Afghan director Shahrbanoo Sadat, who recently managed to escape her home country, gave a masterclass at the San Sebastian Film Festival where she talked about the history of cinema in her country; revealed her guilt about being evacuated and debated the issues facing women filmmakers from the country.
She also feels that the situation in Afghanistan could eventually see filmmakers take the opportunity to tell their own stories and not feel dictated to by governments or ruling bodies. But this is clearly some way off, she stressed.
She also admits to feeling conflicted about having managed to be evacuated, and wishes to an extent she was back in Kabul protesting alongside other women about the Taliban.
She said that during the Russian control of the Afghanistan and during the years of the last Taliban rule the only films made were pure propaganda, but also feels that when the international community pushed out the Taliban and started spending in the country through cultural platform the films being made were probably still ‘propaganda’ of a different kind. She said: ”They (filmmakers) had to make movies about women’s rights…about elections and drugs and these kind of subjects.”
She added that she was dreaming of a time – hopefully sooner rather than later – when “filmmakers can feel confident with their stories - with our stories - and just make films that are relevant to the culture, to the audience, and that really carry the values of Afghan society and which Afghan people can feel proud watching them.”
She talked loosely about her plans to make a romantic comedy titled Kabul Jam set against the backdrop of the Afghan middle-class and a woman who falls in love with a married man twice her age, but admits that her story was set in the pre-Taliban regime. “So this means it would not be set in the present time,” she admits, but adds that she is “questioning if I am more useful making the film, or if I'm more useful going back to Kabul.”

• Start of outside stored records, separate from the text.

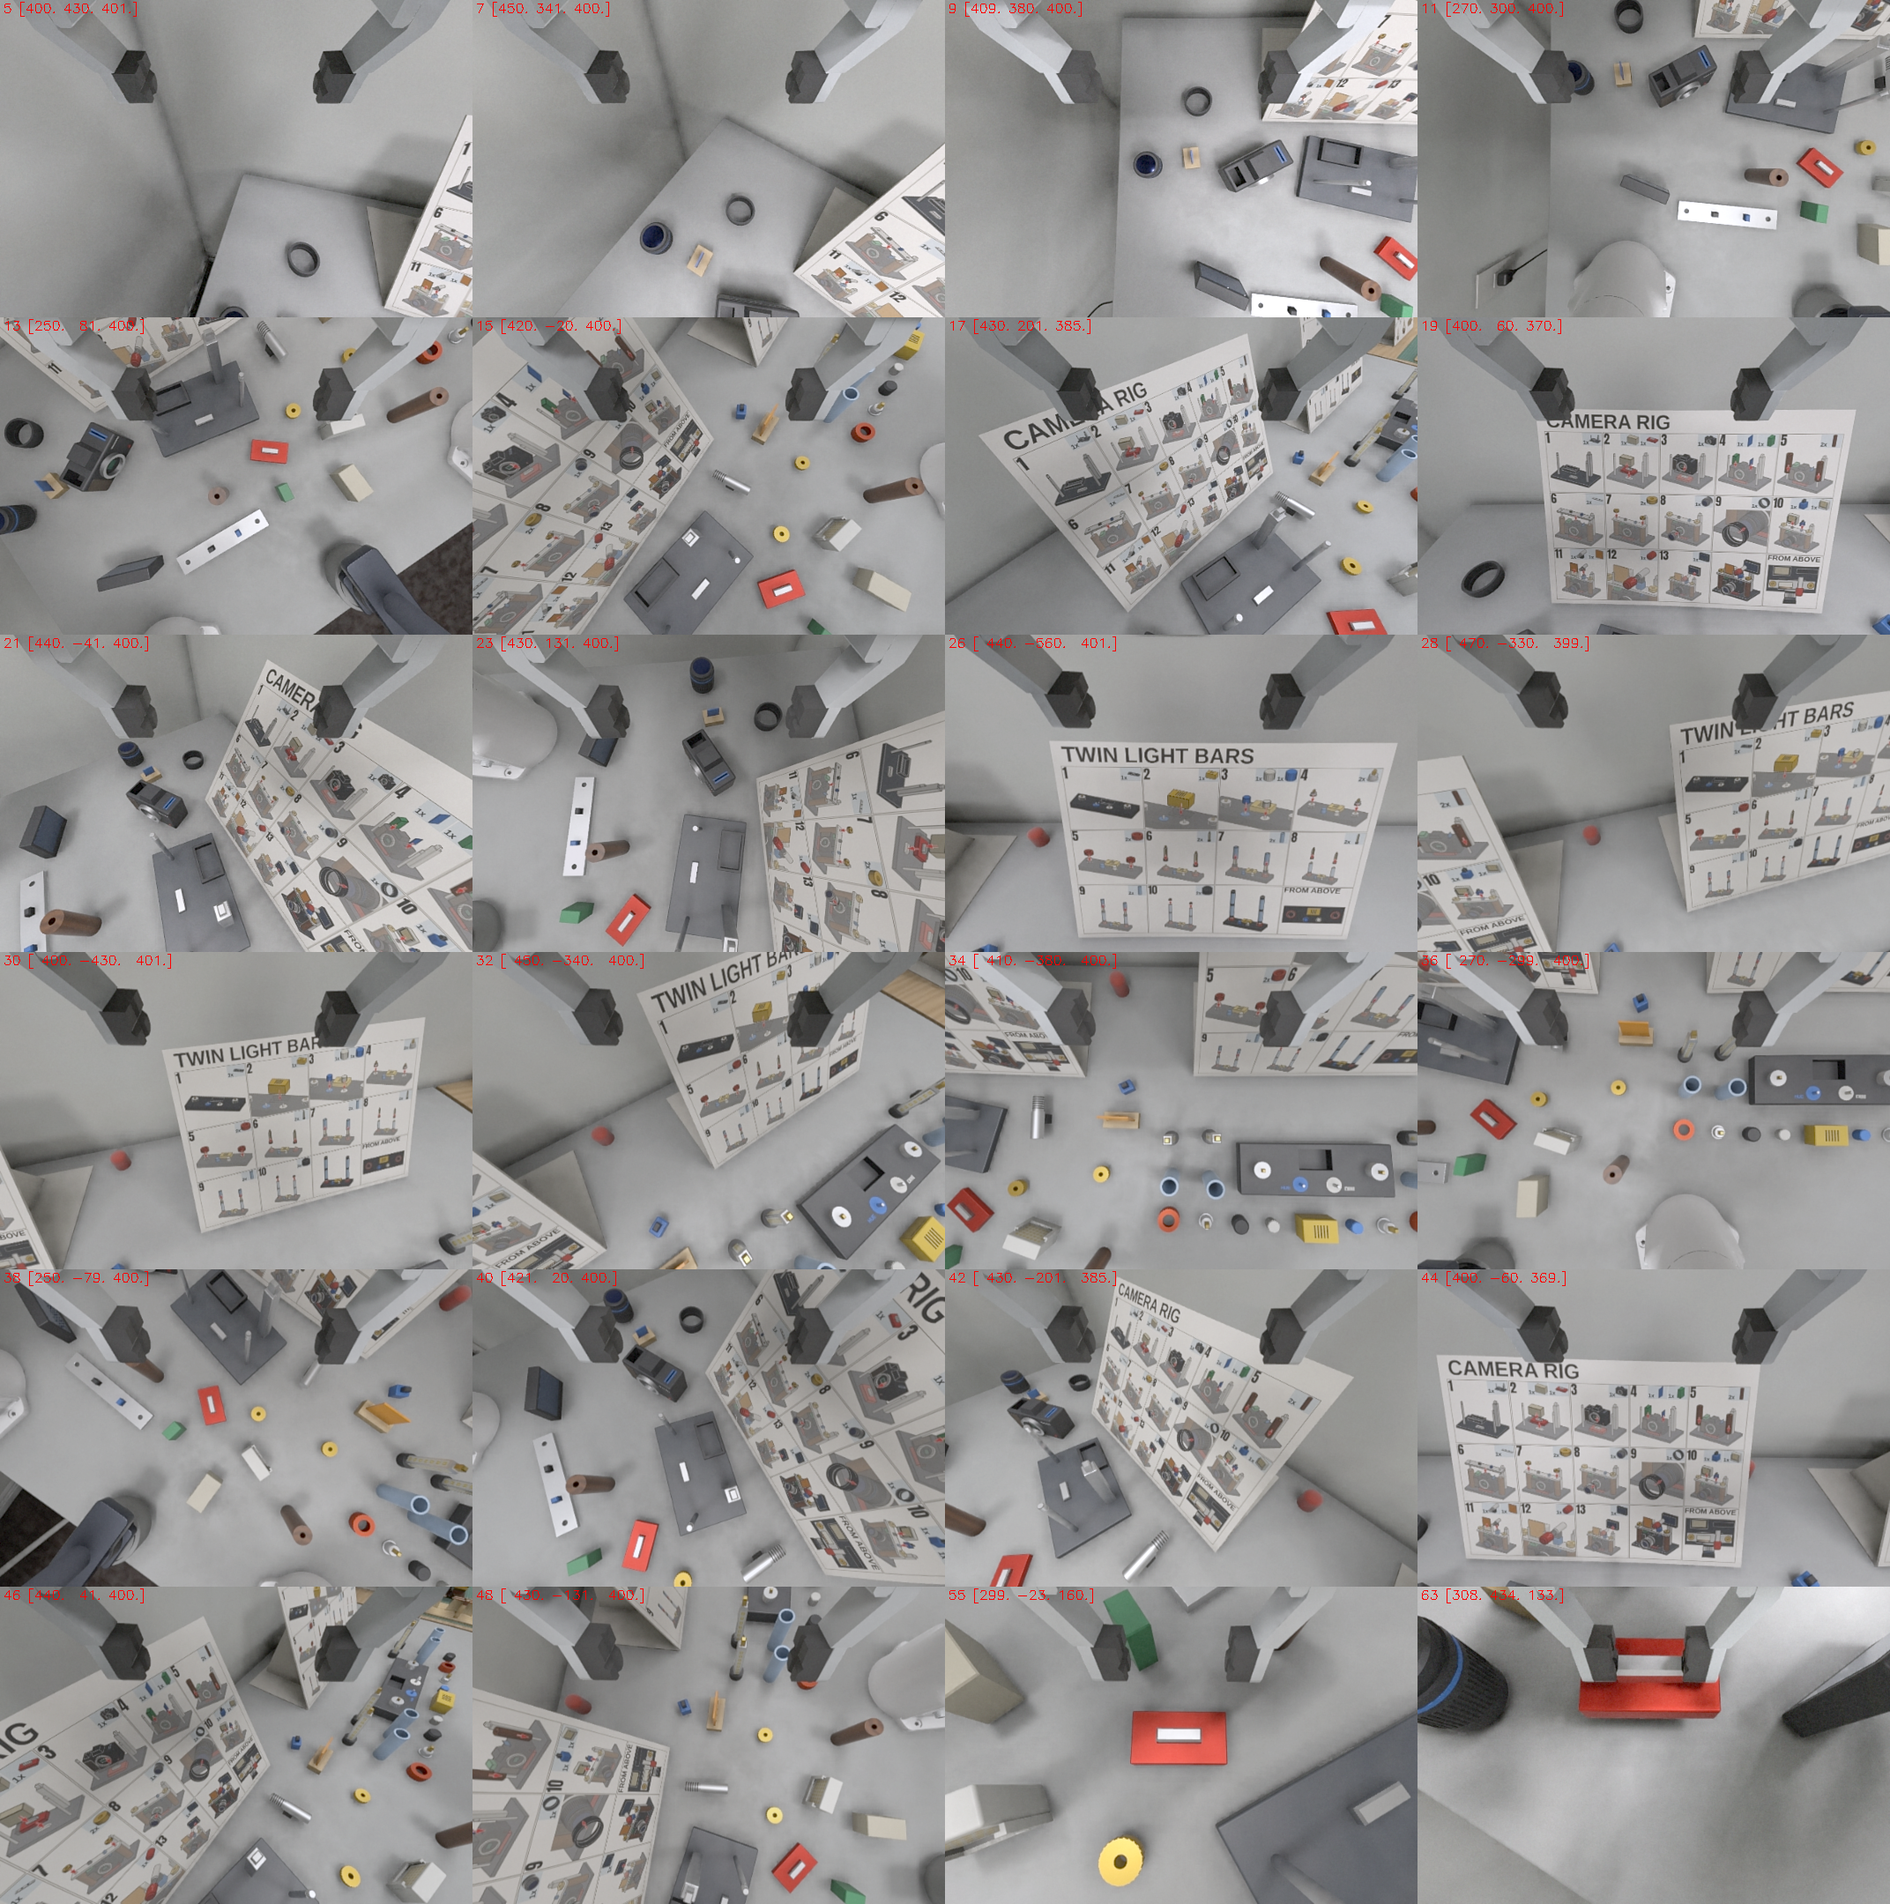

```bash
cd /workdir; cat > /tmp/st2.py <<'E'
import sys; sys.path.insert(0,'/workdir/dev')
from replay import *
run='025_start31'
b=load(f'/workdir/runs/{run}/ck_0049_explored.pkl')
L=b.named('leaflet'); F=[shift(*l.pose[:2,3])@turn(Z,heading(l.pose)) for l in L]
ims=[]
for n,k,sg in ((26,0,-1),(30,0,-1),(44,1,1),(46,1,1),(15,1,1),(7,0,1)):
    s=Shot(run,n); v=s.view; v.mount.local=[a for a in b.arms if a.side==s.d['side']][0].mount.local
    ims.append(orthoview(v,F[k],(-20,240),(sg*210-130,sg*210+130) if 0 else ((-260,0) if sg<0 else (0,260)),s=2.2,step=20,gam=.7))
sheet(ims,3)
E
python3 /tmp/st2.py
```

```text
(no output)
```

She added: “I think the situation in Afghanistan at the moment is really, really, hopeless. But I also believe that Taliban cannot keep hold for a very long time because people have changed, and women have changed -you can see footage from demonstrations in Kabul and women are on the frontline and it made me really proud.”
Shahrbanoo Sadat's debut film, Wolf and Sheep (2016),was selected and awarded at the Cannes Directors' Fortnight, as was her second film, the sequel The Orphanage (2019. She was the youngest director to have been selected for the Cannes Cinéfondation script residency, and her films have also been programmed at festivals around the world, includingRotterdam, Locarno, Busan, Chicago and London.